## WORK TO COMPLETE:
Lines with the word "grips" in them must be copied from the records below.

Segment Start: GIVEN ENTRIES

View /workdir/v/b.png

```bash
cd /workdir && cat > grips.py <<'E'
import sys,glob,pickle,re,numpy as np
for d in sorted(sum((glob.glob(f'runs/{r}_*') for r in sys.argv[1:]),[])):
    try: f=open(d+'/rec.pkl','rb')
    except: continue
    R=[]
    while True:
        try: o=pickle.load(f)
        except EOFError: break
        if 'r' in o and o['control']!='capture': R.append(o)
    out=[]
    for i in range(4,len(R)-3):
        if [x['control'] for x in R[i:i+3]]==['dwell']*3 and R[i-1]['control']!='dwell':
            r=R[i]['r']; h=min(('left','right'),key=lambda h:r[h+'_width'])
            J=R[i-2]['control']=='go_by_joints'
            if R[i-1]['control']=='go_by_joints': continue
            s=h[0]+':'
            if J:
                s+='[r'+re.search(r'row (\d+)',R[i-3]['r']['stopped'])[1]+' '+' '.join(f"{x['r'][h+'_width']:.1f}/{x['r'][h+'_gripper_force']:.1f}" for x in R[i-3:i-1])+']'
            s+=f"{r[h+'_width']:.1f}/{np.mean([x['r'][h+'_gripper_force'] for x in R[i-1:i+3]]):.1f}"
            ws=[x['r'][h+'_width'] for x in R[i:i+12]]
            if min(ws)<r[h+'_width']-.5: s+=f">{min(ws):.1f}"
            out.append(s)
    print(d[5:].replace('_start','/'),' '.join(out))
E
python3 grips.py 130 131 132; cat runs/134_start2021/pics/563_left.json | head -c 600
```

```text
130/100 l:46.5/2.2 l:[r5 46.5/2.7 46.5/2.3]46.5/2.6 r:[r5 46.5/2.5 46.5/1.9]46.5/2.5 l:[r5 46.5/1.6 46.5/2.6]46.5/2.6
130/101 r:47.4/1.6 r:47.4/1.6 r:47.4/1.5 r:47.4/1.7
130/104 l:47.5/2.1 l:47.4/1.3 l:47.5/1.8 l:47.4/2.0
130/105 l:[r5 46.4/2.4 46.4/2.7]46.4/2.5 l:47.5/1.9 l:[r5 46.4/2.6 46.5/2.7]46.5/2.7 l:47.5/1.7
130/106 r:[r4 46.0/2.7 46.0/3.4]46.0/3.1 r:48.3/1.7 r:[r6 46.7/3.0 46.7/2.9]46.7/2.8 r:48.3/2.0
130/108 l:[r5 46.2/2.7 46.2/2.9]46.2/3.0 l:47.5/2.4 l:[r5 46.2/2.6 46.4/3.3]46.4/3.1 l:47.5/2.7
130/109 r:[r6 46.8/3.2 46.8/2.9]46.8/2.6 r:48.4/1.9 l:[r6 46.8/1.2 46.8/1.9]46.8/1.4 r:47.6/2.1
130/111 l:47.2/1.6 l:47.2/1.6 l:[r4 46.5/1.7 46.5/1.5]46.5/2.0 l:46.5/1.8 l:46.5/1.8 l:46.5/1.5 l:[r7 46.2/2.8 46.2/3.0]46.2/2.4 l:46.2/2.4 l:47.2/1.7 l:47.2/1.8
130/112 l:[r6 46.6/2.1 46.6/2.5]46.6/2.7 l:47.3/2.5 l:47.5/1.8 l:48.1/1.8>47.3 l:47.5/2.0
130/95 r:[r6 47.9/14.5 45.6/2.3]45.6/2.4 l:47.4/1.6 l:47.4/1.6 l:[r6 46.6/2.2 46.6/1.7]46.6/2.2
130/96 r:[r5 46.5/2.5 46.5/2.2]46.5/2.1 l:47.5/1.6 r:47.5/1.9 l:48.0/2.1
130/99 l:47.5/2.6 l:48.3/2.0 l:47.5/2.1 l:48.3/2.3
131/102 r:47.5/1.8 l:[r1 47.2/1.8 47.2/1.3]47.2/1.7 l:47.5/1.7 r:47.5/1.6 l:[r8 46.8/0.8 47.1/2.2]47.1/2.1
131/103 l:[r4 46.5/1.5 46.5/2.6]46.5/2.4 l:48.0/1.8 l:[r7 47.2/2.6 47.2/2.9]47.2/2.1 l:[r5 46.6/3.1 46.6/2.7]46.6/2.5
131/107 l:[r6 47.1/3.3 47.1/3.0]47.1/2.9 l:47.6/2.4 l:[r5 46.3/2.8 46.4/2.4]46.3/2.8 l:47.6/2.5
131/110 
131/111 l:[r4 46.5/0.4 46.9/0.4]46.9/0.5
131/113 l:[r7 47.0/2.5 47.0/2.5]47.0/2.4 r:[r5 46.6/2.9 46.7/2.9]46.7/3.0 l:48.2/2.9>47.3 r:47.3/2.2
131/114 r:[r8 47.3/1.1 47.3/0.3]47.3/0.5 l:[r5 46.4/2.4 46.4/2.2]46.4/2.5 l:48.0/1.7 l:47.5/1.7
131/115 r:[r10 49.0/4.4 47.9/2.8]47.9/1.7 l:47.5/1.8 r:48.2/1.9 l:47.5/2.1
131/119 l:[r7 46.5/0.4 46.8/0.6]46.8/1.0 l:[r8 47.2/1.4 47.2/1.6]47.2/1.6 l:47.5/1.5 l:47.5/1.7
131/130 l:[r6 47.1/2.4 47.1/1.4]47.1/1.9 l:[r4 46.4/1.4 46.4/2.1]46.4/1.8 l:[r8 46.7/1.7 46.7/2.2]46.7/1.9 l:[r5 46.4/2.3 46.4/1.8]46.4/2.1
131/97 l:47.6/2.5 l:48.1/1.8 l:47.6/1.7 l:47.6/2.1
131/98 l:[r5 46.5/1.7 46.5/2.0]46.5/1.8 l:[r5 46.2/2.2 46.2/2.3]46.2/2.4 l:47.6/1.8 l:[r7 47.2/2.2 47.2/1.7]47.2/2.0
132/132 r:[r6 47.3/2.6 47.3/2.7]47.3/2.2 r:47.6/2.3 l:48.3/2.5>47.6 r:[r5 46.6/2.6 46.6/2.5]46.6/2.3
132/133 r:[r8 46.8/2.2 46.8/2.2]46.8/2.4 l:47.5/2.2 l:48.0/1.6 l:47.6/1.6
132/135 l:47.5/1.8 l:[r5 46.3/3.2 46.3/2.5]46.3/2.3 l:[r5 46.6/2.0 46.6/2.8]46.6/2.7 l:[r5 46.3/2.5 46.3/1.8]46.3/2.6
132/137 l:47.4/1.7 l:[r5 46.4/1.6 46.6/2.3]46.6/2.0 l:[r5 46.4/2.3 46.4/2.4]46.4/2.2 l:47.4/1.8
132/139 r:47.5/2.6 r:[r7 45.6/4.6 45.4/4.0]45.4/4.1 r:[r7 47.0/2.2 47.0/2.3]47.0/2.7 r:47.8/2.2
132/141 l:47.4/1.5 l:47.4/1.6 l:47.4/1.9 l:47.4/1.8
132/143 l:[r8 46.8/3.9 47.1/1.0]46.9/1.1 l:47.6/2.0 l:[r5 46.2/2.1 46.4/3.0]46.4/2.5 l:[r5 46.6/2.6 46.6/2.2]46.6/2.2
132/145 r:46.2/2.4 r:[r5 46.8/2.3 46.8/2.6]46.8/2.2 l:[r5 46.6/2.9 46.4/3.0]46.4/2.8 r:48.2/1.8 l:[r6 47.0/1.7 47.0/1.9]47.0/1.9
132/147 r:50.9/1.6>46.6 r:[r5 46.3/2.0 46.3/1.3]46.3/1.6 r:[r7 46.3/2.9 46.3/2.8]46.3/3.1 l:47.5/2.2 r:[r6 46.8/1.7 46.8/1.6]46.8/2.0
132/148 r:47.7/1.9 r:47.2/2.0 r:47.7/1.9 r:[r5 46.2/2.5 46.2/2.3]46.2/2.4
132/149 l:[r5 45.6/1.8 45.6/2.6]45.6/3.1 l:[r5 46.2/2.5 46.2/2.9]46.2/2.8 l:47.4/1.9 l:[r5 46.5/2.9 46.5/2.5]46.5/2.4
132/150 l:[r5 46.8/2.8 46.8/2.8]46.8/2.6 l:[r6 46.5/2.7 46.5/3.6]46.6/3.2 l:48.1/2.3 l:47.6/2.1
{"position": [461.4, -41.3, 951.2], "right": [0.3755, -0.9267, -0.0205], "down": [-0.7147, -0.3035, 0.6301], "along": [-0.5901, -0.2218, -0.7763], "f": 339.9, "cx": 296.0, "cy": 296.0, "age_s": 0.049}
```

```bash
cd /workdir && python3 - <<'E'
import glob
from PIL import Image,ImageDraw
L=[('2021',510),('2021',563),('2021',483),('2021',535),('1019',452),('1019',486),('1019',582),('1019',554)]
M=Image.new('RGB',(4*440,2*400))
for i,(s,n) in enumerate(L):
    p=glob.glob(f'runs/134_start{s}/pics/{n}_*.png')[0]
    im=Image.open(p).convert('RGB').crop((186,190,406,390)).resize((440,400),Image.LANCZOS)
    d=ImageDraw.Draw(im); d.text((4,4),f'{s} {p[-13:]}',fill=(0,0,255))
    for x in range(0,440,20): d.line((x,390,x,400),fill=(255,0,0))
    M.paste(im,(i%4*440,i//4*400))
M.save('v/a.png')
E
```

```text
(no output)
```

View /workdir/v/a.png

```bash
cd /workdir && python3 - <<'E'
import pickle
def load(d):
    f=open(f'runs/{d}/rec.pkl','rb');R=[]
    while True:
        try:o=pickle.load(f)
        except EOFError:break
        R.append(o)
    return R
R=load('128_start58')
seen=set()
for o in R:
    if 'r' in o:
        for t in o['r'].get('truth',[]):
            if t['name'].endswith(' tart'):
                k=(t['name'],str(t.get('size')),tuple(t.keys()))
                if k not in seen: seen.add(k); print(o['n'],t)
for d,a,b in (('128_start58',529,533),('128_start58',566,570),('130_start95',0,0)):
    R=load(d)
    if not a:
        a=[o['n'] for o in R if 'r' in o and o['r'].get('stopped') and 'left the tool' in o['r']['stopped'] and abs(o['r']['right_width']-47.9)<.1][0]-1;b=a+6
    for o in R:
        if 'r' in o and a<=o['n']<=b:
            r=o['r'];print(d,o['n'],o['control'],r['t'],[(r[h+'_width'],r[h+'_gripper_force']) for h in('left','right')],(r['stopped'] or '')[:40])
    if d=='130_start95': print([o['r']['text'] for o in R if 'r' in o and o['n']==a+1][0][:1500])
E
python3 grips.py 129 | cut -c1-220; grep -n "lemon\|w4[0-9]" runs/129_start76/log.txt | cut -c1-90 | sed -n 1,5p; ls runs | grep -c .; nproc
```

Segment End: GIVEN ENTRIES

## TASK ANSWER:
cd /workdir && cat > grips.py <<'E'
python3 grips.py 130 131 132; cat runs/134_start2021/pics/563_left.json | head -c 600
python3 grips.py 129 | cut -c1-220; grep -n "lemon\|w4[0-9]" runs/129_start76/log.txt | cut -c1-90 | sed -n 1,5p; ls runs | grep -c .; nproc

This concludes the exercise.